Li Xiuqi remembered her "Nainai" as someone who was not just "kind-hearted, sharp-minded and tower of strength". But also "frugal to a fault".

I loved the touching anecdotes, especially the one about what happened after Mrs Lee's first stroke: "While she was still away, her children quickly seized the opportunity to renovate and elderly-proof the old Oxley Road house. They levelled the bathroom floor and installed a shower.

"This was a big deal because all these years, my grandparents had still been bathing with the old-fashioned system - scooping from a tub of water the same way they bathed me when I was little!

"So, my granny came home to find her tub gone and a shower in its place. She was not pleased at all and refused to bathe at home for several days, choosing to bathe in the Istana instead.''

And then there was the Quest for the Perfect Hairbrush: "In Tokyo, my granny went to Tokyo Hands, a seven-storey DIY store. She has always been on a lifelong quest for the Perfect Hairbrush. She found a nice hairbrush there. It wasn't expensive.

"But even purchasing it was a struggle for her because Nainai has always been frugal to a fault. In the end, the hairbrush won. Nainai said: 'Well, I'm already so old, I can afford to buy it' and put down the money. She went home smiling, hairbrush in hand."

I see now that Mrs Lee was the original Budget Tai-Tai.
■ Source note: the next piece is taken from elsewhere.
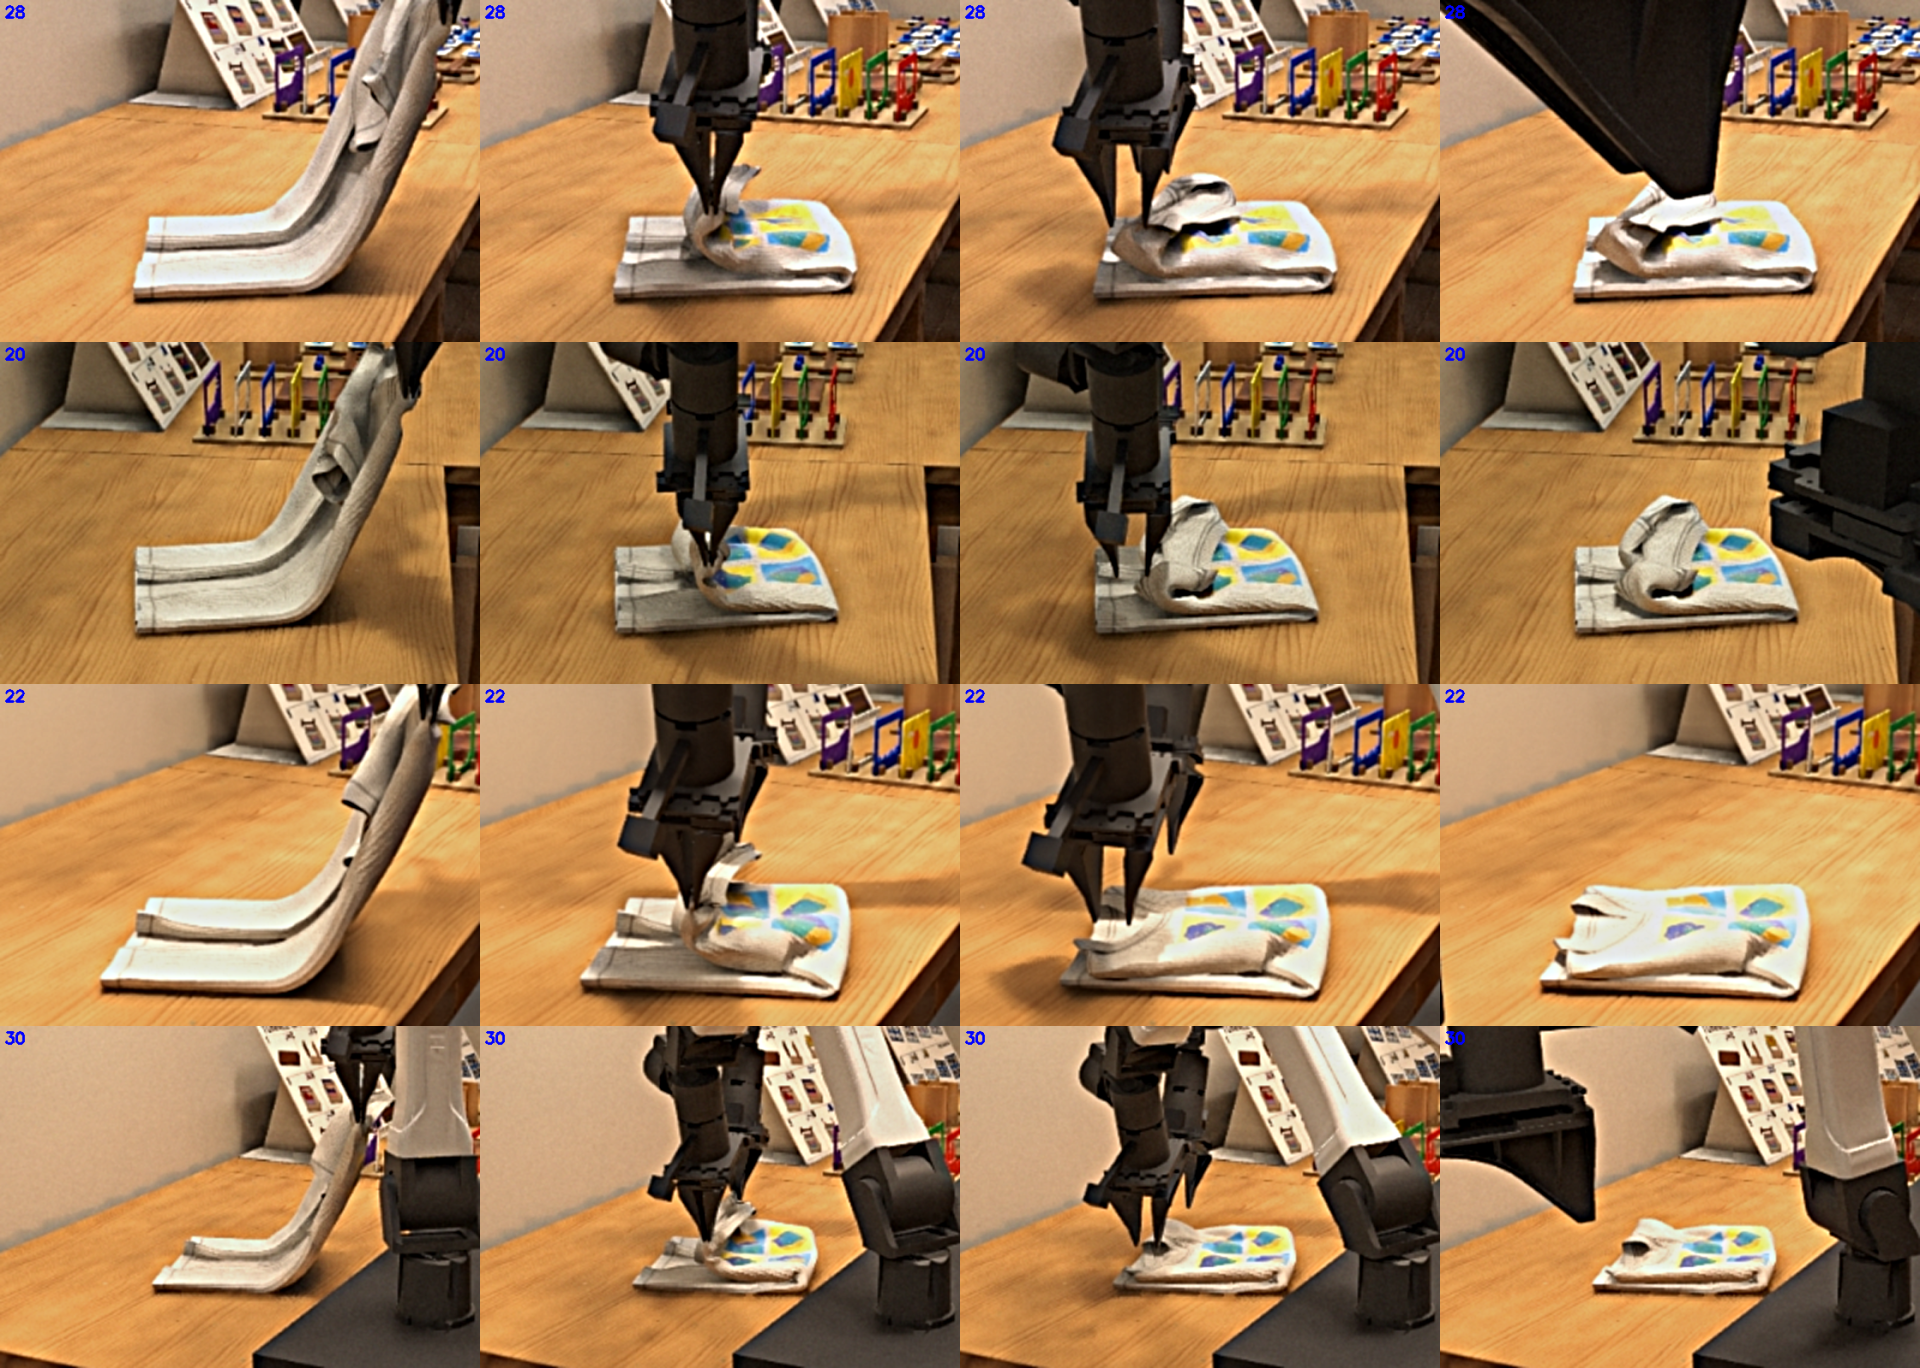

As the daughter of an Oversea-Chinese Banking Corporation general manager, the wife of a Prime Minister and the mother of another, plus a successful lawyer herself, she could very easily have immersed herself in a life of comfort and no one would fault her for that.

Instead, she chose a simple life - in which ordinary things like a hairbrush and cheap black sports shoes from a loving granddaughter gave as much satisfaction as a designer handbag or expensive footwear.

In this age of instant gratification, it is great to be able to find someone who knew the joys of delayed gratification.

Remember those days as a child when you had to save up months of pocket money before you could get that toy you wanted? Somehow the toy that you pinched and scraped for always seemed more precious than one you got as a present.

I still like to save but I have to admit to being tempted by interest-free credit. Now, I don't wait for months for that LCD television I've been eyeing - I just put it on my credit card and let the monthly instalment take care of itself.

After reading the eulogy, I am inspired to go back to leading the simple life again. Maybe not bathing with water scooped from a tub - it's way too cold to do it in Hong Kong now that autumn's here.

There is, however, that iPad I've been eyeing for quite some time now. I can't afford it yet but maybe if I save up a couple of hundred a month, I can get it by the end of next year.